A 13-part TV series premiered on National Geographic's cable channel on January 17, 2004 that showed actual footage received from animals equipped with the Crittercam.

==Kitty Cam==
Inspired by the discoveries made as a result of the Crittercam on the behavior of various species, National Geographic and the University of Georgia have begun work on a new study that monitors the behavior of domestic cats called "Kitty Cam". Kitty Cams provide a creative solution to answer widespread and controversial questions about the interactions and behaviors of cats in the environment. Discoveries have been made from their collaborative efforts that identify common factors that threaten the health of owned free-roaming cats, such as exposure to infectious disease. The Kitty Cams are fixed on a collar that is placed on the cats, like Crittercams on land animals. The cameras are very lightweight and waterproof and can even capture activity at night through LED lights. In Athens-Clarke County, Georgia sixty cats were equipped with the cameras and monitored while roaming freely outdoors for 7–10 days.

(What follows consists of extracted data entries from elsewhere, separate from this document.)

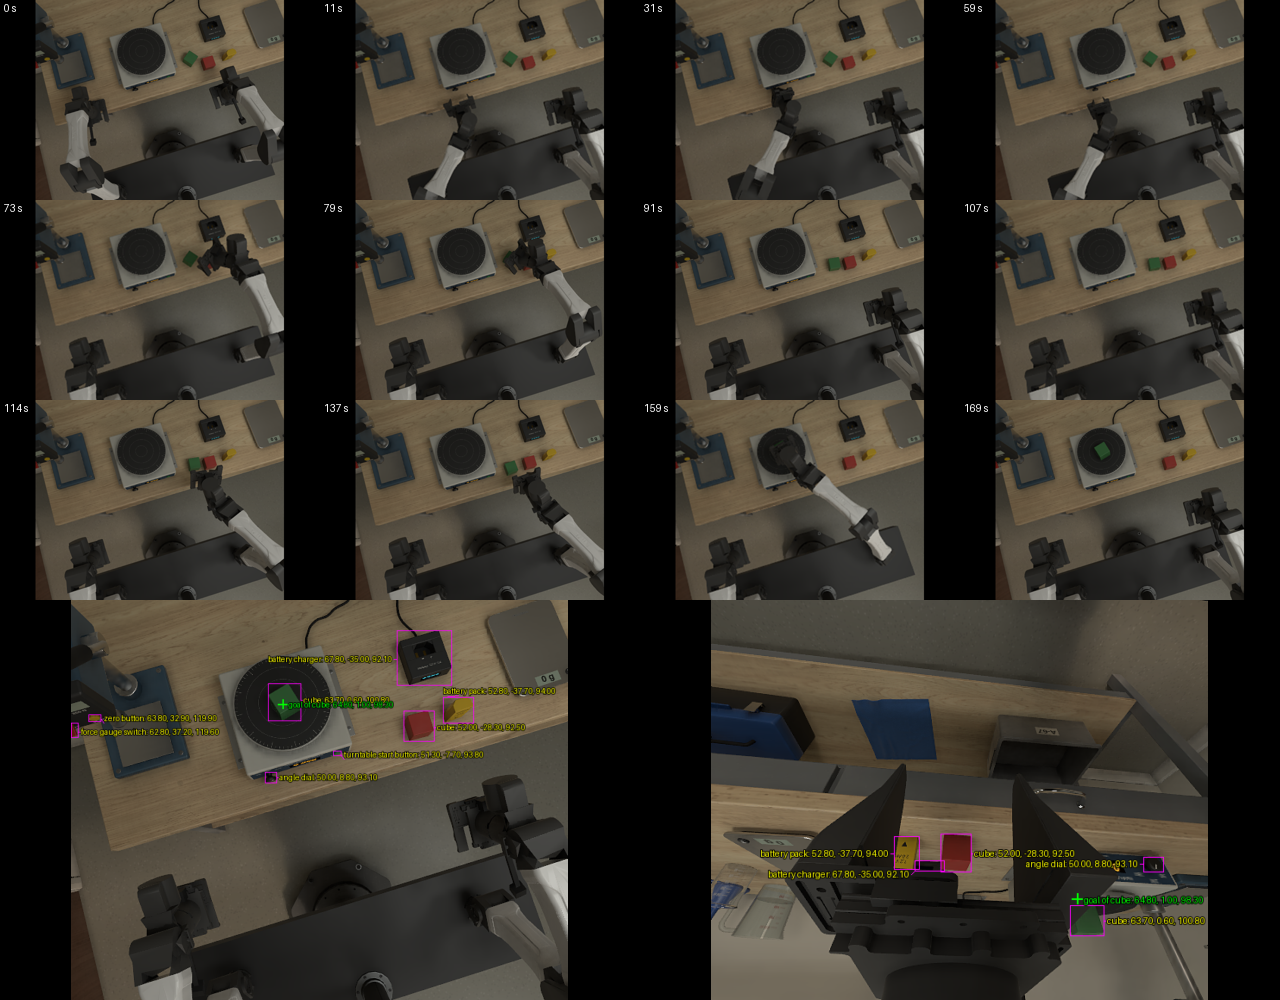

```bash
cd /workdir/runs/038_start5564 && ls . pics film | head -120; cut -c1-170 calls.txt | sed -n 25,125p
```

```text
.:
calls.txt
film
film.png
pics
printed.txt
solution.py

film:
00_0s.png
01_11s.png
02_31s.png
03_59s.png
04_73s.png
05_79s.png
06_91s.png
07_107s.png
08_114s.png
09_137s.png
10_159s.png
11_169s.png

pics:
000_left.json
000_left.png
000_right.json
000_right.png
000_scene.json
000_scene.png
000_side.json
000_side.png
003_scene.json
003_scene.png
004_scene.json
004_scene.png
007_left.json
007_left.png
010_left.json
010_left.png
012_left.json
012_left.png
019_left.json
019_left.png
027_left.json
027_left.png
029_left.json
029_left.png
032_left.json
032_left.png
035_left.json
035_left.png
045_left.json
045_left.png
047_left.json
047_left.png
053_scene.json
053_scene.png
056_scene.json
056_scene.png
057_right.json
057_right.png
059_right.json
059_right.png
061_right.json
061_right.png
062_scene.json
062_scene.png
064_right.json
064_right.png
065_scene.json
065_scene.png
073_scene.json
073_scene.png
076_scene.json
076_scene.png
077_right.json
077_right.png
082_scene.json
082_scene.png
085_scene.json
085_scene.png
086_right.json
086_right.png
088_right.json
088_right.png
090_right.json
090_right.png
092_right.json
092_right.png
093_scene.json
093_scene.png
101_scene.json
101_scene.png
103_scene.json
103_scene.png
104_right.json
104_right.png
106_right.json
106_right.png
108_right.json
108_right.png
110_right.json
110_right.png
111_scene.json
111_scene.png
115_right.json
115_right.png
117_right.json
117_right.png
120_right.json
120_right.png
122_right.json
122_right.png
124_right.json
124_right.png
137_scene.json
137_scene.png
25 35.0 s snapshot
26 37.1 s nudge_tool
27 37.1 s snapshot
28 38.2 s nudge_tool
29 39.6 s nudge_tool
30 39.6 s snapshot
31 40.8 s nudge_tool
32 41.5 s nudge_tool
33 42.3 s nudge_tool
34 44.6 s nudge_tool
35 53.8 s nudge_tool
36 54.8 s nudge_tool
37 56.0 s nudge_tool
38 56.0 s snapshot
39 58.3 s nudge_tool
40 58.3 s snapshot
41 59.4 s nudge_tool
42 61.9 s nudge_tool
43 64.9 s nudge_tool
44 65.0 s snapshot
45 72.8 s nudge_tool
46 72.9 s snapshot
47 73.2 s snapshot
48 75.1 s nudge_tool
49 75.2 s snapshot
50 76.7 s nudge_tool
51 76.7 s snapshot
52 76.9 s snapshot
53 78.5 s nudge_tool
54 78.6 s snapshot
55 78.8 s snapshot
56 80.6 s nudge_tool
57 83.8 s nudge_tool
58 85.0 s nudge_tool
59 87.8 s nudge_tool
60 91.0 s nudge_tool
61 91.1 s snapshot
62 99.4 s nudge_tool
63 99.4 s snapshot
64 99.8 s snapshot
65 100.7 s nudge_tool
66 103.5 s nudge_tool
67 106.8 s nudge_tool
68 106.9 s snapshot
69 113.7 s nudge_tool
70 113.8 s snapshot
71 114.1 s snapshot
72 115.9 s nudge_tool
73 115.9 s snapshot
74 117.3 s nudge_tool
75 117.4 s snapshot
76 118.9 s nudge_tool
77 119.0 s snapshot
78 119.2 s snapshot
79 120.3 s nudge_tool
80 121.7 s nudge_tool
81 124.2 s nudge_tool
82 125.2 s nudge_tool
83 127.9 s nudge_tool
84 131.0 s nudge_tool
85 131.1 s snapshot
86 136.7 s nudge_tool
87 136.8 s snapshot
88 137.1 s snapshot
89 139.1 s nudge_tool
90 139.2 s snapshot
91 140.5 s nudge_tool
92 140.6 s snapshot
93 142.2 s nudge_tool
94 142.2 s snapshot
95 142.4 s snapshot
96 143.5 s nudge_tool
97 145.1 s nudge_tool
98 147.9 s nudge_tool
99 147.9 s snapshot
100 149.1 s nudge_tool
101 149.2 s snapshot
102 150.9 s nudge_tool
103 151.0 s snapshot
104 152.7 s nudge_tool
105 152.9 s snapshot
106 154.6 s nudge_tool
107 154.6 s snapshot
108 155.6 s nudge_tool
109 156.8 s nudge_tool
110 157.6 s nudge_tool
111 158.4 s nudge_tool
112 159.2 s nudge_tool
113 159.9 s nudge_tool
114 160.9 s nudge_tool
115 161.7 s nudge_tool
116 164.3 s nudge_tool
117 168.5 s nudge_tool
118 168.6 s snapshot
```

The experiment has been repeated many times and has produced many results from differing areas and seasons. After the initial experiment, 55 cats produced usable results with an average of 37 hours of footage per cat. In reference to their hunting behaviors, the footage showed that 44% of cats in Athens hunt wildlife. The majority of animals hunted were mammals, reptiles and invertebrates. They concluded that free-roaming cats showed hunting behavior during warmer seasons. Common risk factors concluded as a result of the study were crossing roads, coming into contact with other cats, eating/drinking substances outside of the house, exploring drain systems, and entering entrapping crawlspaces.

The smallest animal yet to carry Crittercam is the emperor penguin. Information and footage from Crittercam was used in the Oscar-winning documentary March of the Penguins.

At Museum of Science (Boston), there is an exhibit on Crittercam. The exhibit will soon travel to other museums. The exhibit allows people to participate in interactive displays and models.